The Dallas Observer wrote that the Dragon Ball Z: Lord Slug score:

"conveys pulse-pounding action and promises of adventures with chord-spewing guitar riffs and heavy moments of sadness and tension by using synthesized beats and echoing chimes. The music can capture the attention of anyone who has the TV on in the background, inevitably sucking them into the action."
 Faulconer has since recorded and remastered a nine album volume soundtrack series "The Best of Dragonball Z" at his CakeMix Recording Studio, consisting of almost nine hours of his Dragon Ball Z musical score.

===Post-Dragon Ball Z work===
In 2004, Faulconer worked on the sound design and surround sound mix for the animated feature film Lady Death: The Motion Picture.
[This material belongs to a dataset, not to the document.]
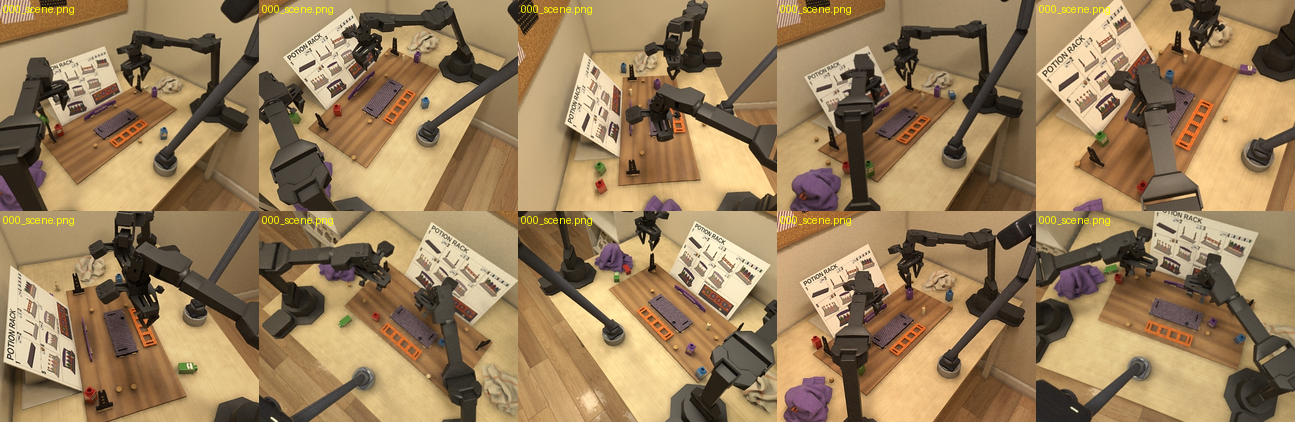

He has scored music for three seasons of Your New House on the Discovery Channel, Your House and Home, To Life on iLife, and Reality of Speed on the Spike and Speed Channel. He has also composed for Bass Champs on HDNet and the Outdoor Channel. In 2013, Faulconer composed the music for the Tony Zavaleta feature film, The Bystander Theory.

Since 2020 he has collaborated with children's author Chris Parsons for his children's audiobook series, A Little Spark, a fantasy series featuring a "brave young mouse, a fireless fire-breathing dragon, a freezing world, and an enemy to conquer". By mid-2021 he had composed 12 songs for the series, which was released on Amazon and iTunes. In September 2020 he released the track "Grandma's House". In February 2022 it was announced that BLKBX Creative Group had secured a rights deal with Parsons's Zuroam Media to adapt the book series into an animated children's TV series. Faulconer has composed a Concerto for Piano and Orchestra, known as "Dragon Amnesty", in which he draws upon fantasy and sci-fi influences.

He is the President of Faulconer Productions Music Corporation and its CakeMix Recording Studio, and is based in Dallas, Texas.

==Personal life==
Faulconer married Carolyn Cail in Port Isabel, Texas on December 28, 1972. He remarried to Lisa Sholtus on May 11, 1996, in Dallas; they have two sons.